Visualizing Europe in Late Ottoman Capital: Photographs, Drawings, and Remediations
Dr. Semra Horuz
My project draws on my dissertation research in which I traced the architectural history of nineteenth-century Ottoman travelogues on Western Europe. Ottoman intellectuals published more than twenty travelogues in Istanbul between 1850–1910. Their response to specific urban and architectural elements embodies substantial transformations of the late Ottoman society. The travelogues reveals that the global claims of modernization about historical heritage, public life, monument and memory-making processes via architecture are intimately linked to a wider range of cultural codes and aspirations, which in turn define urban middle-class in the Ottoman capital.

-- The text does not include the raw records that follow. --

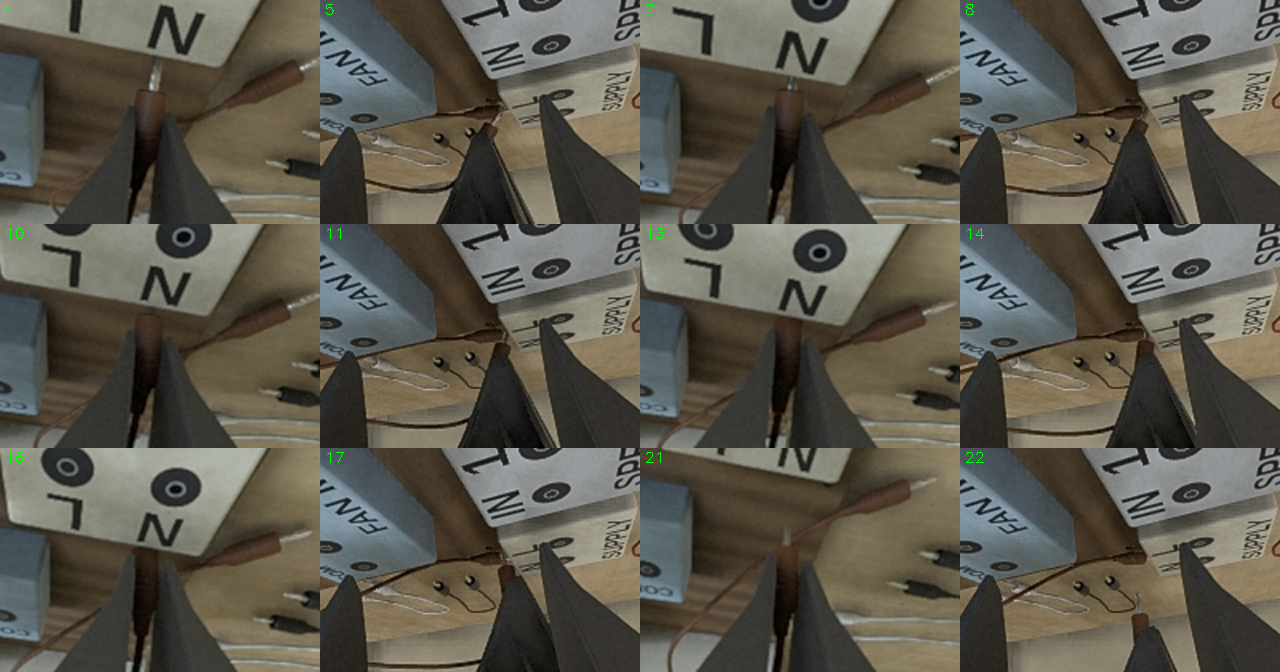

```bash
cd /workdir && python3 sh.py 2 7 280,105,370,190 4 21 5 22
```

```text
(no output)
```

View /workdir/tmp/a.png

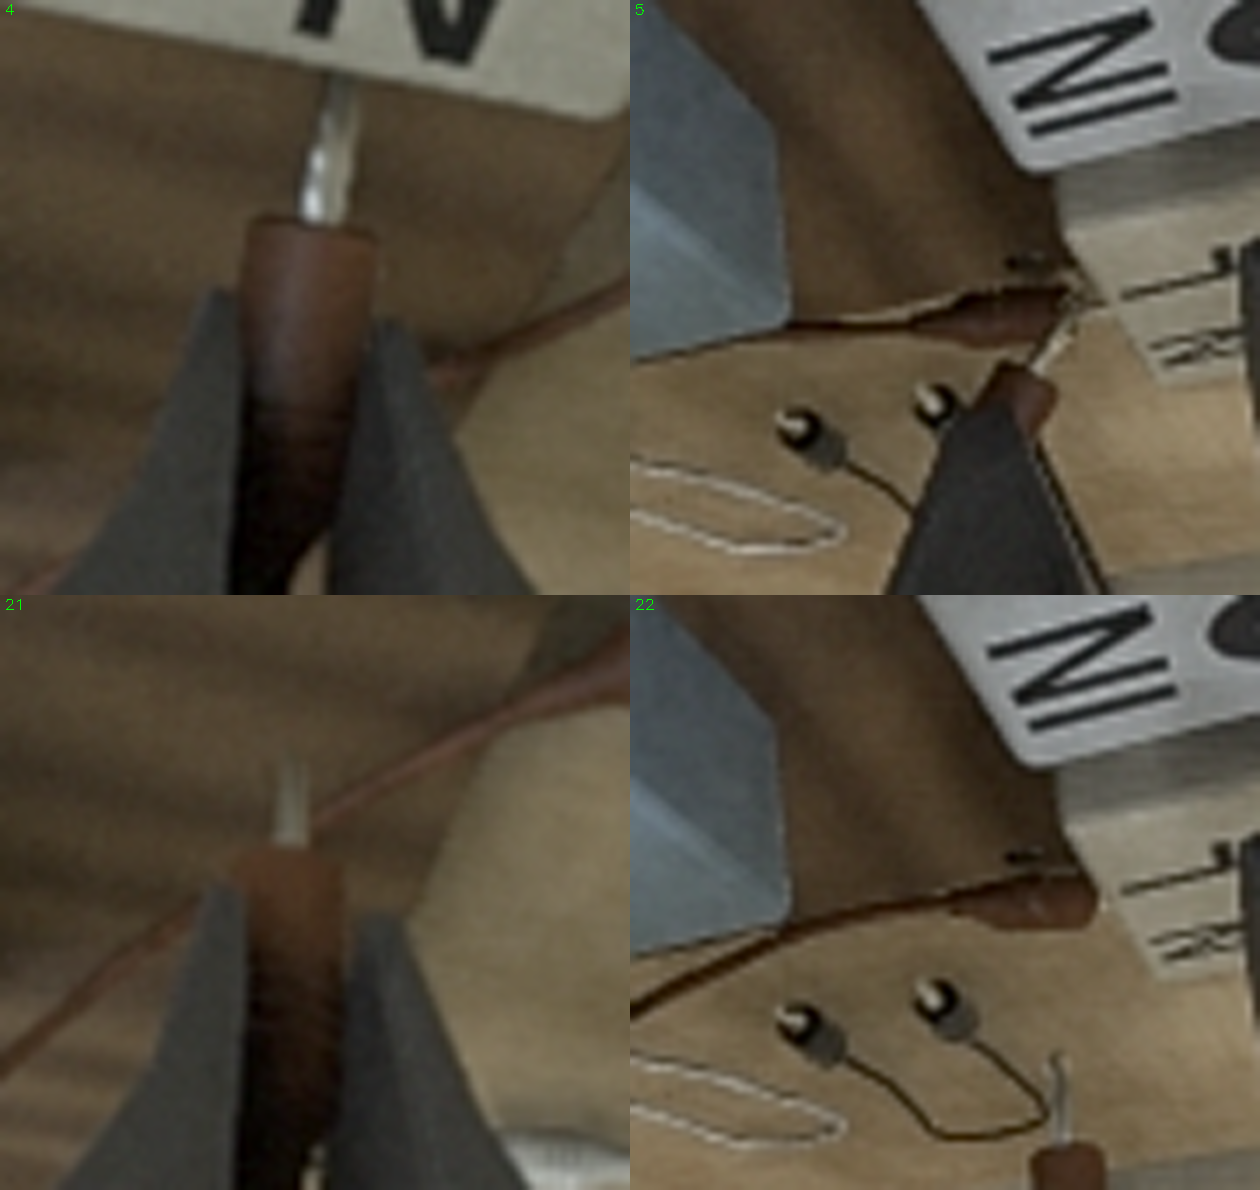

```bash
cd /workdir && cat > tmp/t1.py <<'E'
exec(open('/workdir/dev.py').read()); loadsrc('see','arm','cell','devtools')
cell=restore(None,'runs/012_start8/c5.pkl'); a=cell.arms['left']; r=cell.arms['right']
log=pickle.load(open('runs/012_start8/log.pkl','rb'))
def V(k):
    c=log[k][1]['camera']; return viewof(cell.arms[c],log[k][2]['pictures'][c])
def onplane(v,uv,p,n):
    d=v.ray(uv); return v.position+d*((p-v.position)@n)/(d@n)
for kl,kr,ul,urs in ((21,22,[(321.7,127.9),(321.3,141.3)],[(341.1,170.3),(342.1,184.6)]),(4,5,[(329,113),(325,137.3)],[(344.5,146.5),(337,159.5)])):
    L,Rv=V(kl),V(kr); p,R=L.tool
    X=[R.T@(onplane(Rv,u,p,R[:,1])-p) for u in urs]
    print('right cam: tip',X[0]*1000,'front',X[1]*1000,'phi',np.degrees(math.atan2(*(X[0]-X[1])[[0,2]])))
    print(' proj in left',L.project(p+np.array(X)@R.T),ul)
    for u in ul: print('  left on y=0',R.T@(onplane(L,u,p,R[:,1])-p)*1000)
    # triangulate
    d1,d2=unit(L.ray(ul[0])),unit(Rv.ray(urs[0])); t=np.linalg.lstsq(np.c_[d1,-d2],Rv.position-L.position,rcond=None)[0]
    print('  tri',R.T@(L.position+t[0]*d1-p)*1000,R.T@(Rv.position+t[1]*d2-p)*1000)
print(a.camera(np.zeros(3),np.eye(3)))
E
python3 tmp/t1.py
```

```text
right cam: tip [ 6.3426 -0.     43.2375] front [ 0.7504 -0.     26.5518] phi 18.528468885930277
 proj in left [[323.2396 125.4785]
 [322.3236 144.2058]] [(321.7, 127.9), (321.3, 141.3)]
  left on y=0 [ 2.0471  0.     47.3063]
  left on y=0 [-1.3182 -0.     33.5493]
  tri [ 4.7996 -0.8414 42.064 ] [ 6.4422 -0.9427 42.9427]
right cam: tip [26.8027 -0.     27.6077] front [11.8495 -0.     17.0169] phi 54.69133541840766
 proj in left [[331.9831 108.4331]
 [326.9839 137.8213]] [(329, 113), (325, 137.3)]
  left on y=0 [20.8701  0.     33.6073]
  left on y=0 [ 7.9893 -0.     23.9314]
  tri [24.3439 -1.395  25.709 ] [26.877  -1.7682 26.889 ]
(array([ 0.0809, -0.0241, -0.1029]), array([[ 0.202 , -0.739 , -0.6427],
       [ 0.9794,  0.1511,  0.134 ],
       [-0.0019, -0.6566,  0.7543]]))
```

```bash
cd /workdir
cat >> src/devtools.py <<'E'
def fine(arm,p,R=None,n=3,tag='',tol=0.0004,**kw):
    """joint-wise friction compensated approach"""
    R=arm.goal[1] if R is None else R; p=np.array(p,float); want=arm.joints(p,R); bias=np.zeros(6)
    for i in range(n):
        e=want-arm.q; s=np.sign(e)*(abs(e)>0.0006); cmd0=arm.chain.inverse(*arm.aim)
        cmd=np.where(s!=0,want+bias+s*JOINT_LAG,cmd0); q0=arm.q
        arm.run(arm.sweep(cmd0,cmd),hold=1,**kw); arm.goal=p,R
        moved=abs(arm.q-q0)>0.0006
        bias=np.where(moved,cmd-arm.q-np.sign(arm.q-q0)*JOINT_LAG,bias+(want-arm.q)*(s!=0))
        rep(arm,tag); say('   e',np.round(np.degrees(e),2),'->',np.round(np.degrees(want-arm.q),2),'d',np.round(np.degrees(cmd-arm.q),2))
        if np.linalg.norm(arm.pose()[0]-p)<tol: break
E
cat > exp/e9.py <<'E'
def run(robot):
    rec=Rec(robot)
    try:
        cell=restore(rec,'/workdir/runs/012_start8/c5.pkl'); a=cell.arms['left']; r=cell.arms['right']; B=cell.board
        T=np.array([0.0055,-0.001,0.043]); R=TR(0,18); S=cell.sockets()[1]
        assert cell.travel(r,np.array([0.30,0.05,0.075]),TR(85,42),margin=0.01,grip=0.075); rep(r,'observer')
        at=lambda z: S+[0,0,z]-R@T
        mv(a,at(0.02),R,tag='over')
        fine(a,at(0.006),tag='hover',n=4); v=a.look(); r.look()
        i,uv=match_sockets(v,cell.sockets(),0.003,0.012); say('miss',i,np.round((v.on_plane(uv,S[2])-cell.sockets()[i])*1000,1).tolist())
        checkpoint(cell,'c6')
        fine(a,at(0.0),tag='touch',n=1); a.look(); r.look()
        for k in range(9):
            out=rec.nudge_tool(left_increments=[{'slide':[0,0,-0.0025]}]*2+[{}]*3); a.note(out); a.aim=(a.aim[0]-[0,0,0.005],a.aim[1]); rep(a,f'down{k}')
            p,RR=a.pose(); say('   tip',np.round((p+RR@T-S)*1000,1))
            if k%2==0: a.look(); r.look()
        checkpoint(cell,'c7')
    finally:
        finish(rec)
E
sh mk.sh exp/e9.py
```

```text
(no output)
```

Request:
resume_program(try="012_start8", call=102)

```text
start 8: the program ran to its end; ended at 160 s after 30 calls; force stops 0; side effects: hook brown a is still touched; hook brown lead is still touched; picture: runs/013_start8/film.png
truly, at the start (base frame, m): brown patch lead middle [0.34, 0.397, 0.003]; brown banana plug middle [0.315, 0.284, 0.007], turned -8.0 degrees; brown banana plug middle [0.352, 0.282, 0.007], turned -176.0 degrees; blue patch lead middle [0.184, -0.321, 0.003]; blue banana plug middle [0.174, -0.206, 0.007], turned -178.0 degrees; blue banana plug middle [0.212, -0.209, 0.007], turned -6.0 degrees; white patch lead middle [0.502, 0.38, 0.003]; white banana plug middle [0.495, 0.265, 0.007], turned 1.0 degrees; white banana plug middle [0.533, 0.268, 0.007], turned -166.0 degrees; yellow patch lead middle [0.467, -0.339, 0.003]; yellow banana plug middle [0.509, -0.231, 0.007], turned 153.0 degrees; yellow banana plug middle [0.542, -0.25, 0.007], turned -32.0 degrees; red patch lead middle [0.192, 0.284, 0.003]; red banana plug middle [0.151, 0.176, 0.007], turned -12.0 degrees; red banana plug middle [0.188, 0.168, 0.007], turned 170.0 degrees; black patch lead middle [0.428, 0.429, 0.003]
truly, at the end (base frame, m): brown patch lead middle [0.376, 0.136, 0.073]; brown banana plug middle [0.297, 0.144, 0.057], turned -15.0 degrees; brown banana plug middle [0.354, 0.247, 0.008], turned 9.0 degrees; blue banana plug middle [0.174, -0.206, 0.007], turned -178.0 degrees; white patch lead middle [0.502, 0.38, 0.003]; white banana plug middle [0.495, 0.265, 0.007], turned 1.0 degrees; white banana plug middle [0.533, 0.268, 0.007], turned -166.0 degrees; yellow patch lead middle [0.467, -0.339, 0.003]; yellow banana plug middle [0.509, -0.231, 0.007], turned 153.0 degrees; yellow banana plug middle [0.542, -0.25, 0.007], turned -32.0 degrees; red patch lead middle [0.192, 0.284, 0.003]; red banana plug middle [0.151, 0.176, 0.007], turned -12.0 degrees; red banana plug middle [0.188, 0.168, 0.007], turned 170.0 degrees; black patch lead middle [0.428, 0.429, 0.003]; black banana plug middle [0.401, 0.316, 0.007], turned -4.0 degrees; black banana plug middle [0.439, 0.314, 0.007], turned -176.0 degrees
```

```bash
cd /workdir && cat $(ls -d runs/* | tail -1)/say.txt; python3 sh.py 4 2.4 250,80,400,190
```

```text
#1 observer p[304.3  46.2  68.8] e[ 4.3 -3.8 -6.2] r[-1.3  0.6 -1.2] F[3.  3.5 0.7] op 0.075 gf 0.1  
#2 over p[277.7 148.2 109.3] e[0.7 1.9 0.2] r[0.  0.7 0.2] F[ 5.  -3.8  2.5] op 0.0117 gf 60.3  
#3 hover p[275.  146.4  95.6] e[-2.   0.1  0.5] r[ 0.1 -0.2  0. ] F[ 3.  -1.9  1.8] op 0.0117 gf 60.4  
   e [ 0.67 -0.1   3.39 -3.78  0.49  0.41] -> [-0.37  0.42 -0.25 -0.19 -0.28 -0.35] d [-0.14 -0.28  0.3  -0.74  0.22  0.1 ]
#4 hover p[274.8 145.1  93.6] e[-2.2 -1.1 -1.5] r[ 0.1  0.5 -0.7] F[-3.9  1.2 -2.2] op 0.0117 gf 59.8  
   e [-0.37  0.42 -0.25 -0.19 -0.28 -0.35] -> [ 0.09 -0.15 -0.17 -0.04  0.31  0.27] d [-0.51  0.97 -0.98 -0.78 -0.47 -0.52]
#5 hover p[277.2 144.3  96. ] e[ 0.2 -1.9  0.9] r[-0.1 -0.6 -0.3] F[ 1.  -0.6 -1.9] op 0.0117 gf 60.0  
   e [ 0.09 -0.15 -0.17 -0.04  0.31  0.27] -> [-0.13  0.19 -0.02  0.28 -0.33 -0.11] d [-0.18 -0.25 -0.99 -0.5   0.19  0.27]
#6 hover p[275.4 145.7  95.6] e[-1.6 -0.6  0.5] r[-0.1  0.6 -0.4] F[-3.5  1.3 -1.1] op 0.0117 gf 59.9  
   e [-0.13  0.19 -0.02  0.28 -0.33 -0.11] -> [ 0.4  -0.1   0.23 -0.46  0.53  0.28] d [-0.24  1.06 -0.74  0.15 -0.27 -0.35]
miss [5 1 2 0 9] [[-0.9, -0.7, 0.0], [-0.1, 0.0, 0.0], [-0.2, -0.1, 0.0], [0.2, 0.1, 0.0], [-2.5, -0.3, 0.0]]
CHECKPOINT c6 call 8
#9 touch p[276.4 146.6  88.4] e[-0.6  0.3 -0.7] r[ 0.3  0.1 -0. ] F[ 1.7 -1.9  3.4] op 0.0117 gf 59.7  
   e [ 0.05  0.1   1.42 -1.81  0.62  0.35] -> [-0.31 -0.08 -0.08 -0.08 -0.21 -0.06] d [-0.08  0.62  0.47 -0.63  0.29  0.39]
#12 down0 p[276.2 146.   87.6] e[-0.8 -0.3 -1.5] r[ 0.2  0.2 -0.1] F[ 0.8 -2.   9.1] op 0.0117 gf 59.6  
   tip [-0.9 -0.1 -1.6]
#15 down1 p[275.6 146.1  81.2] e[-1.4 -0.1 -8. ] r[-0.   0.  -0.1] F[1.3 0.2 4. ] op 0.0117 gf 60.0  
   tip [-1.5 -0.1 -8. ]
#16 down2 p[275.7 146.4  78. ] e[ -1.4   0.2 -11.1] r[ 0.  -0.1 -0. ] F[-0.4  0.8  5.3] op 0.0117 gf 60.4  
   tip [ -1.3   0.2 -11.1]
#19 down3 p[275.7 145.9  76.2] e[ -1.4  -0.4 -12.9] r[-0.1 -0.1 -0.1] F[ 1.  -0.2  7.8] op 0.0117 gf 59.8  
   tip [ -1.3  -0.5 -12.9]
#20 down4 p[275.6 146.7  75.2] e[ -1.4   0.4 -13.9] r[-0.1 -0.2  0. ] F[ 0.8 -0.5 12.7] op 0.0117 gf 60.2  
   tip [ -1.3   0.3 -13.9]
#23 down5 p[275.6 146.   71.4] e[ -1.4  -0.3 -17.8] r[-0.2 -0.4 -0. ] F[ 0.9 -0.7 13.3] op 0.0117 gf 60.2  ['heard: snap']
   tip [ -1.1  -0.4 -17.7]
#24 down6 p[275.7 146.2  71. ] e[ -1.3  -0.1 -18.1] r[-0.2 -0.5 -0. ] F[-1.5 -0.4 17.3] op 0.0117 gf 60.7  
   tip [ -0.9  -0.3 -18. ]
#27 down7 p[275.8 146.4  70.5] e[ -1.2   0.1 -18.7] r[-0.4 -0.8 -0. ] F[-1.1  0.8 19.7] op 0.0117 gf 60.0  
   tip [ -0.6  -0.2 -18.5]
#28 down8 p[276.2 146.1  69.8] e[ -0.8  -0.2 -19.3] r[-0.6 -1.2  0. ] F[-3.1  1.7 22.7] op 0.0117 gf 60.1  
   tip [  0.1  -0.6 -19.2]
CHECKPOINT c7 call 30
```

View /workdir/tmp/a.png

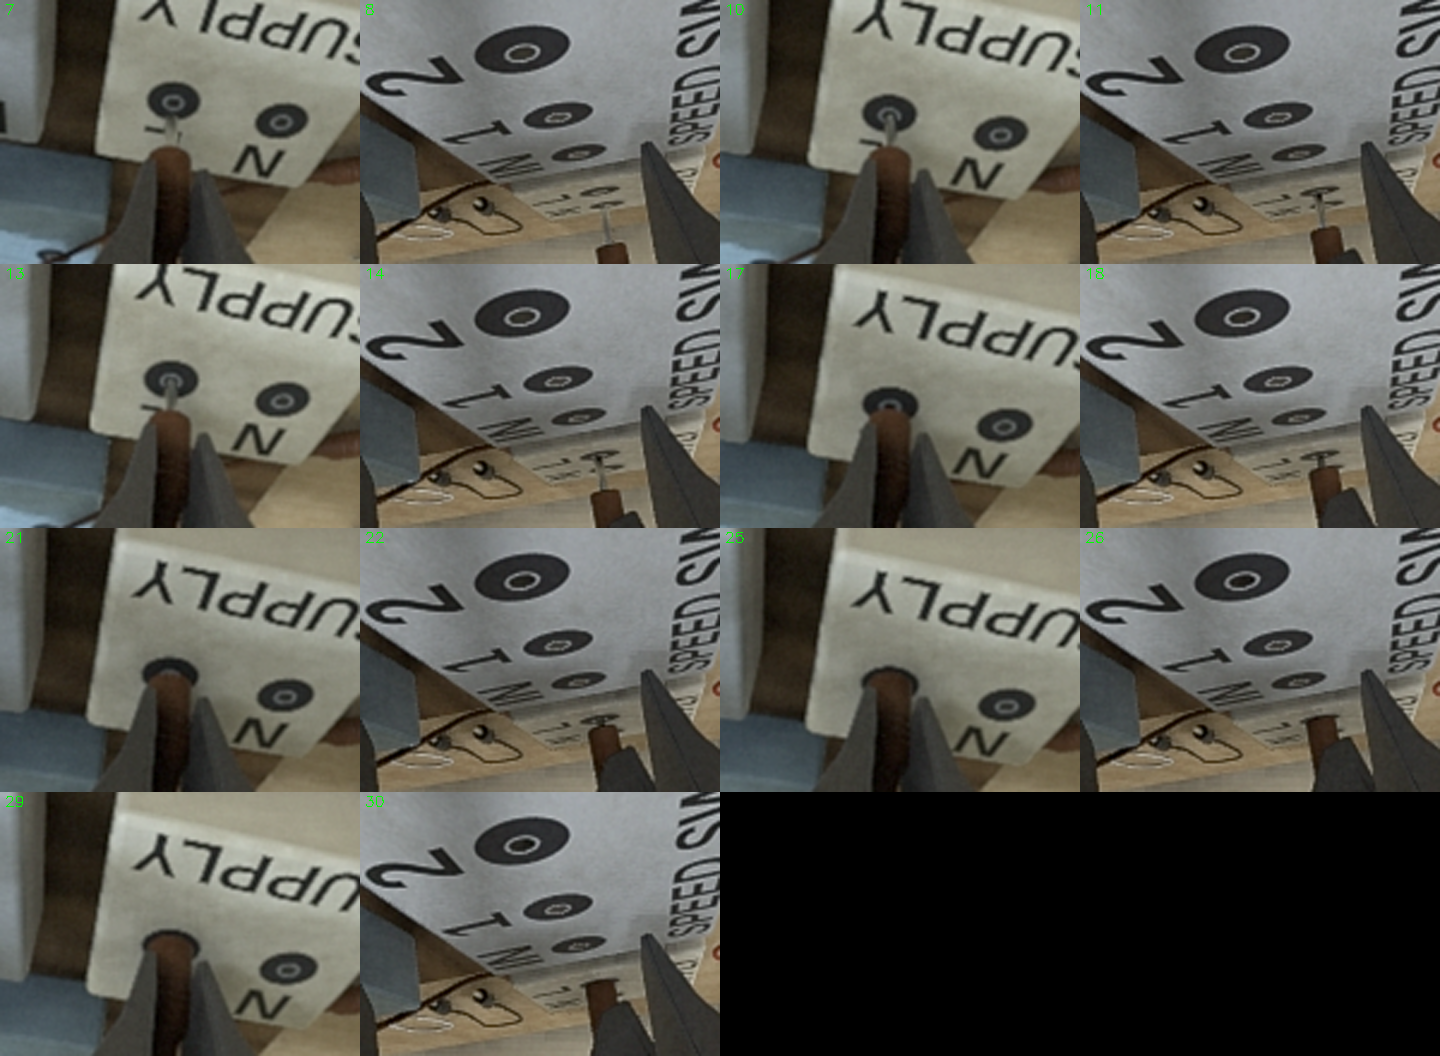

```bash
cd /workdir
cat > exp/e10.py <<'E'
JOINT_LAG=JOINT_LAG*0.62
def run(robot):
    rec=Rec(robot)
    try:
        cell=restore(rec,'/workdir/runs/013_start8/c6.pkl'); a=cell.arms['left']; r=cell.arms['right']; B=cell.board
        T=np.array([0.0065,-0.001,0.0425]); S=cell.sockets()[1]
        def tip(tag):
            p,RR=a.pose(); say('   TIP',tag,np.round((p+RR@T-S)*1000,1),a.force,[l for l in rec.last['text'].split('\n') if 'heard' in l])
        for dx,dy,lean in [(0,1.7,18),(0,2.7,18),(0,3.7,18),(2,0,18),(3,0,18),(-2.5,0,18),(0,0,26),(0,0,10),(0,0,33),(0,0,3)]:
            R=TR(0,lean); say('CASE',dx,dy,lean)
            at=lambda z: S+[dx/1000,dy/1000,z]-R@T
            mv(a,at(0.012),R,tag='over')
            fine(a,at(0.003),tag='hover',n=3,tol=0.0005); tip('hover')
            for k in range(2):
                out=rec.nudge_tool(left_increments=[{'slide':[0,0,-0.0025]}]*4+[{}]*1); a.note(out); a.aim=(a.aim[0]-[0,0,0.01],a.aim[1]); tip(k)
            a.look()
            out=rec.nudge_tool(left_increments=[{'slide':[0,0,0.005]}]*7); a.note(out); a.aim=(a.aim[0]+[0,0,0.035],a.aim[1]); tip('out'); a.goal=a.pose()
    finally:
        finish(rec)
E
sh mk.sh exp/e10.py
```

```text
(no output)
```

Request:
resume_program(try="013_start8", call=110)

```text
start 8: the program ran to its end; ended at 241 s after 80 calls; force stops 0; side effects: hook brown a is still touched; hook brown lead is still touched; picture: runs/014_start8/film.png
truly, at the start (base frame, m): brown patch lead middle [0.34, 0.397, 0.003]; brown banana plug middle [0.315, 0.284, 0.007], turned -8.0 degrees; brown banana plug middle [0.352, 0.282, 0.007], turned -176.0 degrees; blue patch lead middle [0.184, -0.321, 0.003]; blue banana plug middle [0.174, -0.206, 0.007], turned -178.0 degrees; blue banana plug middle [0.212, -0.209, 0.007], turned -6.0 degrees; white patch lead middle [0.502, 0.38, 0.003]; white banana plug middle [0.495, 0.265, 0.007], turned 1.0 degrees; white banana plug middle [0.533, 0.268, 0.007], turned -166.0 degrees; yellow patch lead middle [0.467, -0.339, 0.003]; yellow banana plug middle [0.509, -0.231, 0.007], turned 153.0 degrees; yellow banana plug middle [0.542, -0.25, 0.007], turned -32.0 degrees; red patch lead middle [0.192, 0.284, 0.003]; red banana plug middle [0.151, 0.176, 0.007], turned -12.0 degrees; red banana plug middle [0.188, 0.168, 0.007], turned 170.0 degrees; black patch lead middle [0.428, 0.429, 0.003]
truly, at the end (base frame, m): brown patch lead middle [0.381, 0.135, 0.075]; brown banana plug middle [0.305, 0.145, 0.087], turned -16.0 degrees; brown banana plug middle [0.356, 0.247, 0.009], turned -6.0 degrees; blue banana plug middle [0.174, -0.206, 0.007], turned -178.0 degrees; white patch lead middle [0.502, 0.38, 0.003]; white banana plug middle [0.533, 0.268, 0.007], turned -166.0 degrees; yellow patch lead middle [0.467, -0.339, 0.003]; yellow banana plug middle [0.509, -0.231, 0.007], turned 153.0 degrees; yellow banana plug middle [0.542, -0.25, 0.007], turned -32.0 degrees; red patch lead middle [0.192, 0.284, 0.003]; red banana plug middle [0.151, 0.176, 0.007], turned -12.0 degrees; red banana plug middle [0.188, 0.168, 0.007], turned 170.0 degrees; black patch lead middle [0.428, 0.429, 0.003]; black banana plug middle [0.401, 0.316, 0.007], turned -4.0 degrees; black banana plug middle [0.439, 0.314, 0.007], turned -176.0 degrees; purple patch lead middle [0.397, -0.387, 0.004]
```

The current phase of this research relies predominantly on the illustrated travelogues and contemporary Ottoman journals with a new lens and methodology to create an online platform. The platform is devised to capture a snapshot of the people, objects, and ideas in flux between Europe and Istanbul utilizing digital humanities tools to map, visualize, and overlay diverse data-sets. I examine the materiality, medium, and content of the images; the roles of photographic views, postcards and paintings that were created, copied, and remediated by the Ottoman travelers and publishers. Reevaluating these itinerant narratives will highlight nineteenth-century image economy between European and Ottoman cities; performativity of image-making and traveling; and visual networks that saturated cultural mobilities and circulation of images.